For the first quarter of 2014, WindStream saw total revenue continue to decline by 2% to $1.5 billion with an OIBDA of $540 million and confirmed previously issued financial guidance for 2014. In the second quarter of 2014 WindStream saw revenue decline 2% to $1.5 billion with growth in data and integration services, data centers and business services offset by decreases in carrier revenue. OIBDA for the second quarter was $543 million.

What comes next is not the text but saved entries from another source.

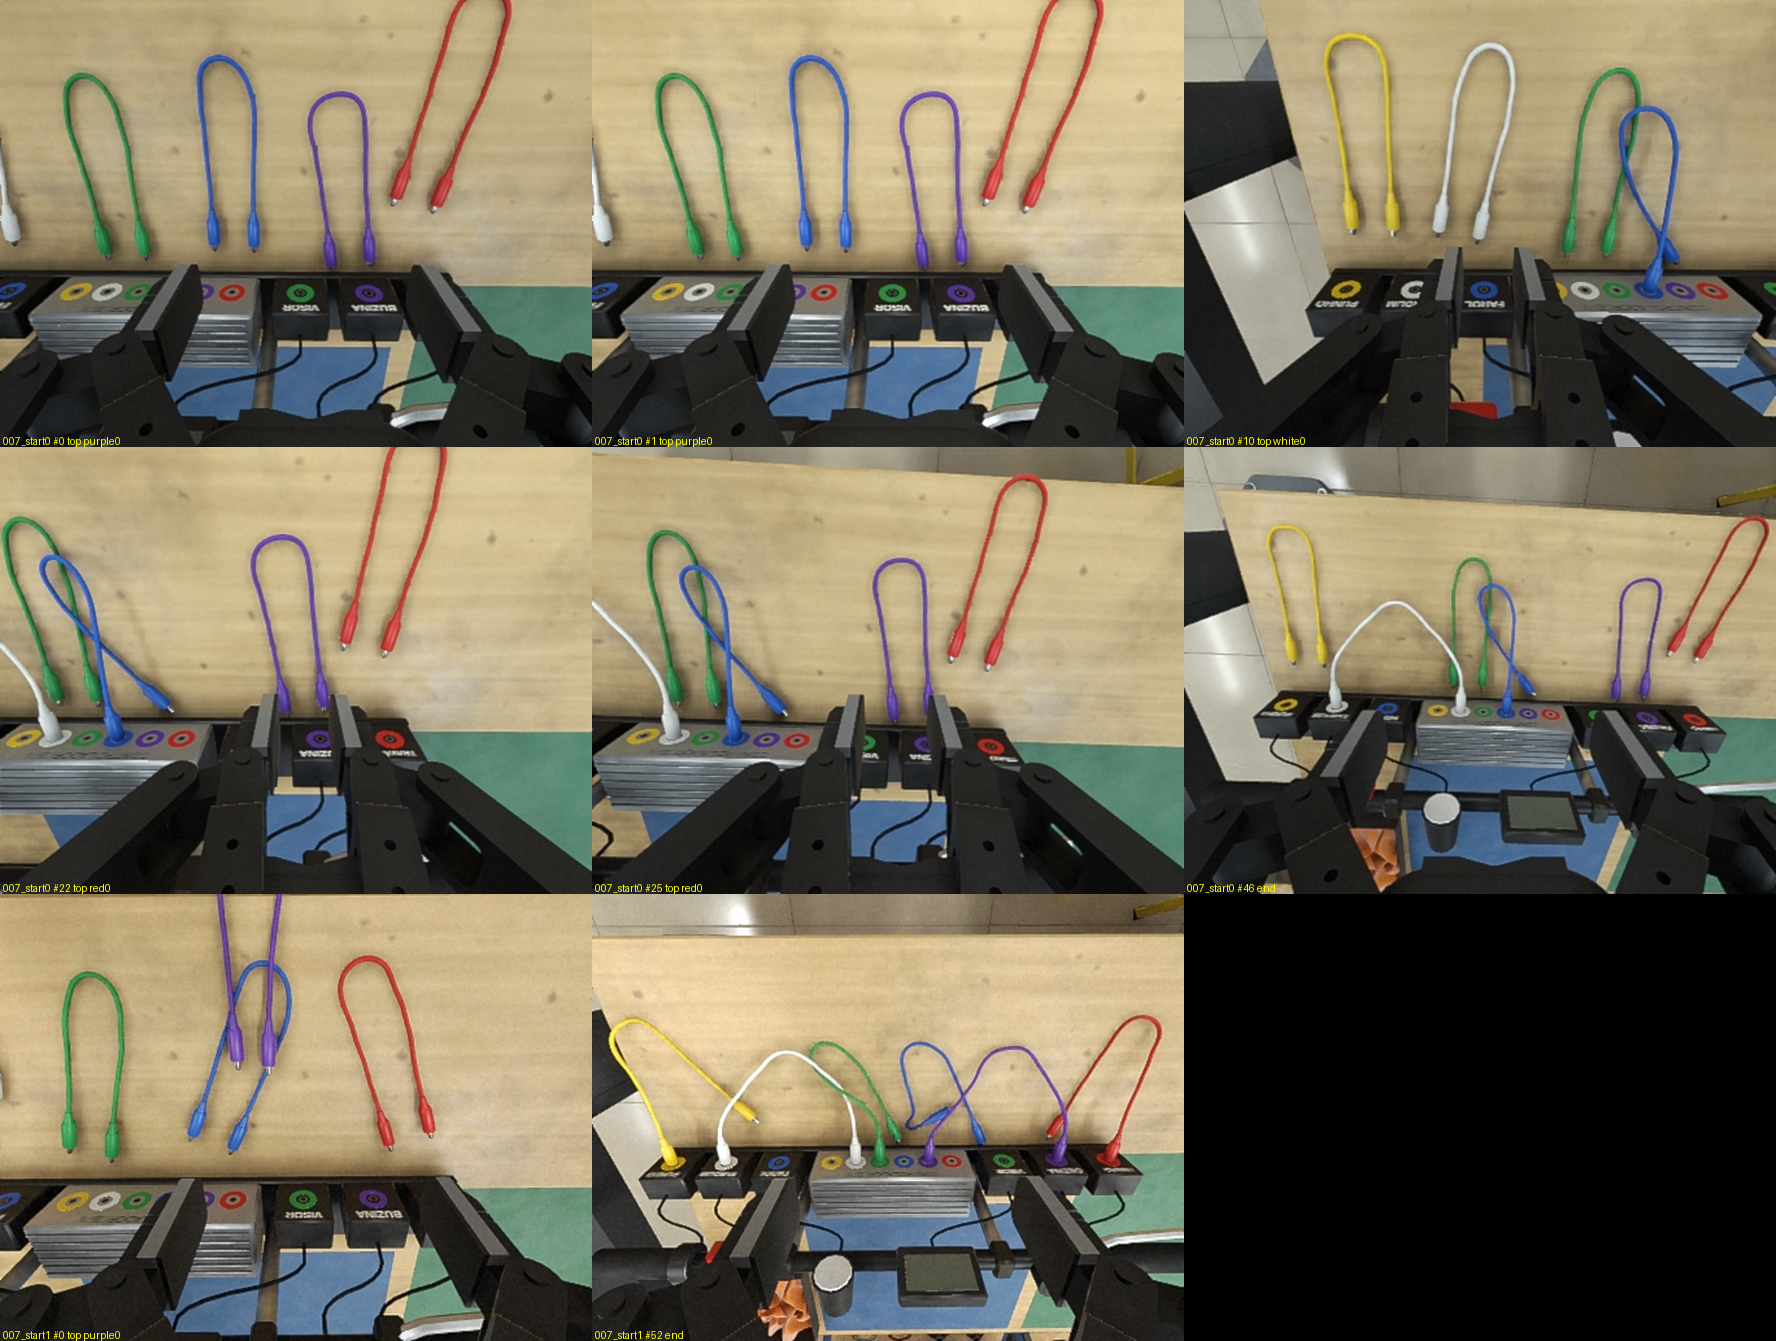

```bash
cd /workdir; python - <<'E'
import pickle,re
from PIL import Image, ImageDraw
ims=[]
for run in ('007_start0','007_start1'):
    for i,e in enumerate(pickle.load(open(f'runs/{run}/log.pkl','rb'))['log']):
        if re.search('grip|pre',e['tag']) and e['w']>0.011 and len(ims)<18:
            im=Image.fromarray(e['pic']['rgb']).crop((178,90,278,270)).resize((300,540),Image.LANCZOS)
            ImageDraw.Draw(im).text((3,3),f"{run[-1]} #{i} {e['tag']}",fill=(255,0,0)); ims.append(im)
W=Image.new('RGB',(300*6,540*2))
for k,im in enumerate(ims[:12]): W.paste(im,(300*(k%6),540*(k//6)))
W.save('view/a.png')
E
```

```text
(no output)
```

REIT Carve Out Will Add Transparency to Business

With the REIT carve out, WindStream intends to cut its dividend to 10 cents a share with the spin-off REIT paying 60 cents a share assuming a 1 to 1 share exchange, making the current dividend yield of nearly 10% unrealistic for the management services portion of the business on a go-forward basis. Investors appear pleased with the decision to split the company, with a significant pop in WindStream’s stock price after the announcement. Even with dismal performance within the overall market recently WindStreasm is still up over 25% year to date.

WindStream Stock Price

Source: Yahoo Finance

The 12-month consensus analyst price target of $11 is close to WindStream’s current market price. It is hard to determine if WindStream is over valued at this time as I would typically value a REIT on net asset value and multiple of funds from operations basis, but WindStream is not reporting operations in that way yet. WindStream’s price to earnings (P/E) ratio is 34.4, compared to the S&P 500’s P/E of 18.4 which makes WIN stock look very expense. Conversely, WindStream’s price to cash flow is 4, compared to the S&P’s P/E of 11.2, which makes it appear a great value.

As individual investors, I would only look at WindStream as two separate companies going forward: a REIT that will be suited for yield focused investors and a growth focused operating company. I think current investors will enjoy lower taxes that will be provided by the pass-through structure of the REIT and have upside potential in the new management company stock.

New investors should wait until one or two quarters after the transaction to evaluate a potential purchase of the operating company to see if management can turn this new structure into a growth play and income investors should evaluate the REIT separately as well.